A town called Cold Call.

I pick up the phone to make some calls,
It’s my job and boy do I know the rules.

I phone around telling people we’re great,
Even though it’s a cold call they’ll probably hate.

Eventually, someone says they”ll see me,
So I make a presentation, feeling full of glee.

I get to their offices about half past three,
And we talk a bit, mainly about me.

He says he likes what I’ve got,
And he’ll let us pitch with the other lot.

I get back to base and we all start to shout,
“A pitch, a pitch” it’s what we’re about.

We gather the best available team,
And set about our unbeatable scheme.

We rush around spending money and time,
Making a pitch that will continue this rhyme.

A few weeks later and it’s time to pitch,
We do our stuff without a hitch.

We go to the pub, to get drunk as lords,
If they go with our work it’ll win awards.

We sit for weeks and wait and wait,
What the hell is making them hesitate?

The calls comes in and it’s bad news they say,
We came a close 2nd and we shout “Hooray!”

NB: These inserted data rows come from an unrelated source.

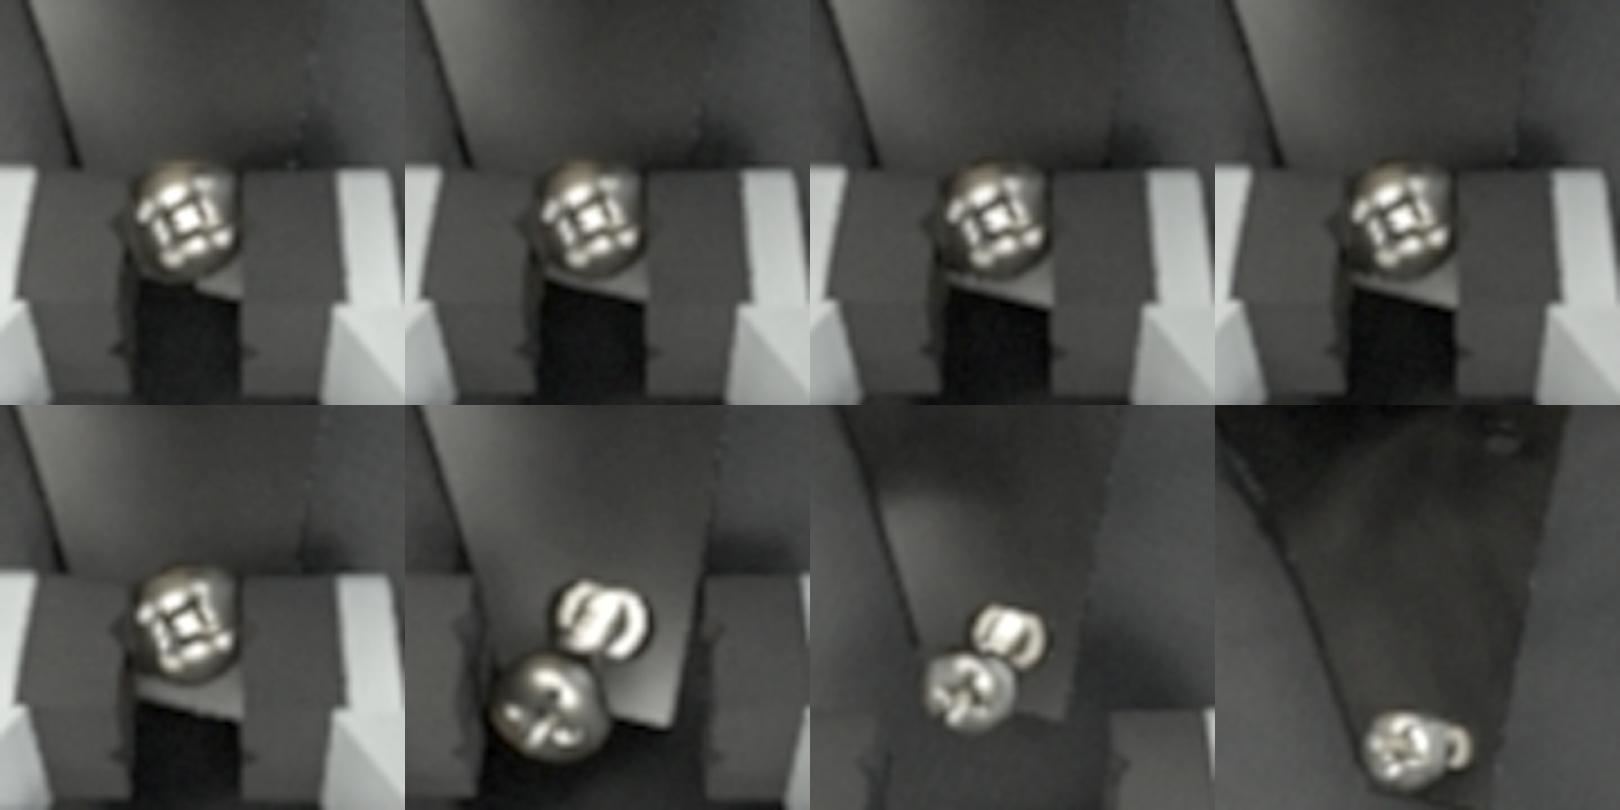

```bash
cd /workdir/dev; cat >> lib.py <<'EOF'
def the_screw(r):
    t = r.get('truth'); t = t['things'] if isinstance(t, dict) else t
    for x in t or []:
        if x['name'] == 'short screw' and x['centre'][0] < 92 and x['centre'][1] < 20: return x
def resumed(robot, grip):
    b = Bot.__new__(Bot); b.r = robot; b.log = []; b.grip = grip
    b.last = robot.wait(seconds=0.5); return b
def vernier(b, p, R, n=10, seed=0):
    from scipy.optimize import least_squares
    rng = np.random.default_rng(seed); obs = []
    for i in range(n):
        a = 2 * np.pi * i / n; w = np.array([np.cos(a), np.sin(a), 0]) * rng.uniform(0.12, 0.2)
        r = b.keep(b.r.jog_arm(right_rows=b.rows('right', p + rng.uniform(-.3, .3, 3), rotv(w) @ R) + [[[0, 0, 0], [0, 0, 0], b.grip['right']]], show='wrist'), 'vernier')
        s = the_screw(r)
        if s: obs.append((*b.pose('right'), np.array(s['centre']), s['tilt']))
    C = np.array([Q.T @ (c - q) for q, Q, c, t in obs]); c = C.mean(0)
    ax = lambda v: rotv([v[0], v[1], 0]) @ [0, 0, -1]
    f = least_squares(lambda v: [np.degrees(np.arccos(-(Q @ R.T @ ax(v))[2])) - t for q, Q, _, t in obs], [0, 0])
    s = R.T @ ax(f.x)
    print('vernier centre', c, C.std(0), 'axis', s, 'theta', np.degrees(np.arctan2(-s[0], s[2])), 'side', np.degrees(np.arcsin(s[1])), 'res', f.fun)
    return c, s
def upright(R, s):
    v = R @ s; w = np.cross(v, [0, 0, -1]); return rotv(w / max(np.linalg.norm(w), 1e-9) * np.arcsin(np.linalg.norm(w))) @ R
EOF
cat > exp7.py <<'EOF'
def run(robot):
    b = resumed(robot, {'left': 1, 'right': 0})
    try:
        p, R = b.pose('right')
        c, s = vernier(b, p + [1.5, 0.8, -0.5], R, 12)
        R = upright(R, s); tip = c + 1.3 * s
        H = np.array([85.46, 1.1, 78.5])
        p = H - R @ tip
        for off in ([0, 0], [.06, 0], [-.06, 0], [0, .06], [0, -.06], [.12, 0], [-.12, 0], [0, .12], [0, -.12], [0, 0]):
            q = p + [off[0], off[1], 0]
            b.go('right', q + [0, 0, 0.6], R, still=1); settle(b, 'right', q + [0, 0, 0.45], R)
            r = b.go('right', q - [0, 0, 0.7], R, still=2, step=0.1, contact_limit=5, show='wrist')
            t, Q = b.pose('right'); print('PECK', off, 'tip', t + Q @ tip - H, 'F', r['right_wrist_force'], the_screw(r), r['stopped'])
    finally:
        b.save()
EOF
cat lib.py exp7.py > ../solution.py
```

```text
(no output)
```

Second aint bad… is it mate?
I actually think we did really great.

You have to be in it to win it they say,
The win could happen any day.

I pick up the phone to make some calls….
……

A town called Referral.

These meetings won’t book themselves you know,
Get on the phone and give it a go.

You can’t expect the phone to ring,
You’re new around here and don’t know a thing.

But he doesn’t know what I just did,
I visited our oldest client, a man named Sid.

I visited him to see what he really thought,
And explained that it was a referral I sought.

He says he knows someone really well,
And would be happy on my behalf, to give them a bell.

He already knows that their marketing is poor,
And expects he’ll come our way if we offered better or more.

The phone then rings and as promised it’s them,
They’ve heard good things from Sid, could we be there by ten?

We talk a bit, mainly about them and their problems too,
How he knows Sid and what they’d like to do.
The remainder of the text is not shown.